Highlights
- A mutant protein has been isolated from sheep suffering from a prion disease called scrapie.
- These mutant prions multiplied in lab settings outside of the animal, but did not cause infection when transferred to other animals.
- This may be because the mutant prion lacks a stretch of amino acids that may be essential for infection in other animals.
Prions are cellular proteins that have become mis-folded and can trigger other proteins to mis-fold, aggregate into dense protein structures, and cause brain damage.
Prions are responsible for several infectious fatal neurodegenerative disorders, including Creutzfeldt-Jakob disease in humans and "mad cow disease" in cattle.
Previous research has shown that, under certain conditions, prion strains can mutate--change their conformation.
In the new study, Vanni's team induced the emergence of a prion mutant while working with highly diluted natural prions obtained from sheep suffering from a prion disease called scrapie.
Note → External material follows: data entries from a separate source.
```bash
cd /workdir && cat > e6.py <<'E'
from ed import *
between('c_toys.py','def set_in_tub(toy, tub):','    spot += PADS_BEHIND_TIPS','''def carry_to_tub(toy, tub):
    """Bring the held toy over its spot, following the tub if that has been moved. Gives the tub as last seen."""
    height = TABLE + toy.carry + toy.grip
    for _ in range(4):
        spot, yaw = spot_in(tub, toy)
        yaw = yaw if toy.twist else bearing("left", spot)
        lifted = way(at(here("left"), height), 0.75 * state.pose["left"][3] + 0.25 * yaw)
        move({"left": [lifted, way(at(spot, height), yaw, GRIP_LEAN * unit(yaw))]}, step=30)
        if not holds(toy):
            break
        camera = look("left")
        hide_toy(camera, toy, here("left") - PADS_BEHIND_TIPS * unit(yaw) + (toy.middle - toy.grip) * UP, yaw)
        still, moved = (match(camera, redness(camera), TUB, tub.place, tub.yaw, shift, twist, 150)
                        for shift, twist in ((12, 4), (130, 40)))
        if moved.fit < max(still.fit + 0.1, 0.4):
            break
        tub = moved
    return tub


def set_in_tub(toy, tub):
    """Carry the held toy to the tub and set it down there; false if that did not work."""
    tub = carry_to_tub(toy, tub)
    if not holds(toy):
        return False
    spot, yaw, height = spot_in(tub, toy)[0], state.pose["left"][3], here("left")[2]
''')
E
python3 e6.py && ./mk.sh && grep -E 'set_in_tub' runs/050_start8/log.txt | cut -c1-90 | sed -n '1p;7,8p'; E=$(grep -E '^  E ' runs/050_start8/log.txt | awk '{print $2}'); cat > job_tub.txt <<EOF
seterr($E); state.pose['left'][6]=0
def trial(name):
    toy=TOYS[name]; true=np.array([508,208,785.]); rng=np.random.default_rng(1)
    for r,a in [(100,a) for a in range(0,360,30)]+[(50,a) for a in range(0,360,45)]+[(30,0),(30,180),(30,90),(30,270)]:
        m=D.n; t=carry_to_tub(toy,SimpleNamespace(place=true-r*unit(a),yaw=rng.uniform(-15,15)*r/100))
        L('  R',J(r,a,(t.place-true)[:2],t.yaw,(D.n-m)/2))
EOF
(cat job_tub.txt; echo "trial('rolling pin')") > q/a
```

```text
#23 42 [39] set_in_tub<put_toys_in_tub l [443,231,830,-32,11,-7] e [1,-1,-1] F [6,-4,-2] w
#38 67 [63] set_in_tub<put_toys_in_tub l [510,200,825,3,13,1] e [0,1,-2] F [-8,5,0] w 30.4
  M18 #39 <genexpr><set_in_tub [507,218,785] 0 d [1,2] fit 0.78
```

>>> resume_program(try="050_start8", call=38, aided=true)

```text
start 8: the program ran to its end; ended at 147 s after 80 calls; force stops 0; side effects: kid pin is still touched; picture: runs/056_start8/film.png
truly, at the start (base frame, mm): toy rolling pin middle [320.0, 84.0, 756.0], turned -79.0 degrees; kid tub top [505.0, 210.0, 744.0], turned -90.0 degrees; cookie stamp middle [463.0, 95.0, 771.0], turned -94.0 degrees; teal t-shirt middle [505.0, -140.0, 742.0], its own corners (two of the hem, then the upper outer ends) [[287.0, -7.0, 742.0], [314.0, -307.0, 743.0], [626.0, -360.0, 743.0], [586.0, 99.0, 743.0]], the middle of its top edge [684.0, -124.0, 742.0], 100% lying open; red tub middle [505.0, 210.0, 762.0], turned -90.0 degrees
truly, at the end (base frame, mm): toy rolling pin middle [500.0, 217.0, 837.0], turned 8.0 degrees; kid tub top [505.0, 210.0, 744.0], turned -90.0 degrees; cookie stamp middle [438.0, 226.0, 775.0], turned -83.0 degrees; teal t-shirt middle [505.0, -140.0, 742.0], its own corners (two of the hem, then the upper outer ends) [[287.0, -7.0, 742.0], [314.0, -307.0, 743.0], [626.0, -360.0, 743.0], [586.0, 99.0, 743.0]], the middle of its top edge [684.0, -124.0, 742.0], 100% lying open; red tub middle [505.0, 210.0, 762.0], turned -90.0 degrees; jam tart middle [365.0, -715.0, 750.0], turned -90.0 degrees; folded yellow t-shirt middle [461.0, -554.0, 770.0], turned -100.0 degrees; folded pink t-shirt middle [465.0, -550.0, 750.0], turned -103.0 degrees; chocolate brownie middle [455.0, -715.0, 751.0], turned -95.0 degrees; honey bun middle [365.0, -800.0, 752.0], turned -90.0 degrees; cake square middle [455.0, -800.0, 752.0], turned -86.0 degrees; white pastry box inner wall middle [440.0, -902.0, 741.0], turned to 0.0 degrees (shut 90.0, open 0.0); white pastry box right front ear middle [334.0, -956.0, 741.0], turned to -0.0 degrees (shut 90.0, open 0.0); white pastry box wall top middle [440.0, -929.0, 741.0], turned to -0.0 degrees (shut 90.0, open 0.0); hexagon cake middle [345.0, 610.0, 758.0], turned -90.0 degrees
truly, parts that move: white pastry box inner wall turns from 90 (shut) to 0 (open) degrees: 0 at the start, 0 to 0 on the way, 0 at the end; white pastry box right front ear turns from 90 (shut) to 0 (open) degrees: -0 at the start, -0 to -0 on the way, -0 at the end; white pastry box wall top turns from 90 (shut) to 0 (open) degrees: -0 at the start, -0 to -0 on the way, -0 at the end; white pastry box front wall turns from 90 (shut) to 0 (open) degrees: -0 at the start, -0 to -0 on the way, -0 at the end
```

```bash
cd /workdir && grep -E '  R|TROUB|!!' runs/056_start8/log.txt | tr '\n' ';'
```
However, when the researchers infected another animal, bank voles with the mutant protein, none of the voles showed signs of disease.
The mutant prion's inability to infect bank voles may be due to its missing a stretch of amino acids that is present in the un-mutated form.
The researchers hypothesize that this region-the stretch of amino acids- is essential for animal infection, but not for in vitro multiplication.
"By investigating the in vitro evolution of prion populations derived from natural scrapie, we found that the cloud of conformational variants also includes 'defective' variants which are unable to self-sustain in vivo.” the autors explain.
The ability of the mutant prions to self-replicate in vitro but not in vivo will hopefully contribute to find out the molecular mechanisms allowing misfolded prion protein conformers to become deadly prions.
Future studies could build on this finding to pinpoint key prion features that affect infectivity, improving understanding of these deadly proteins.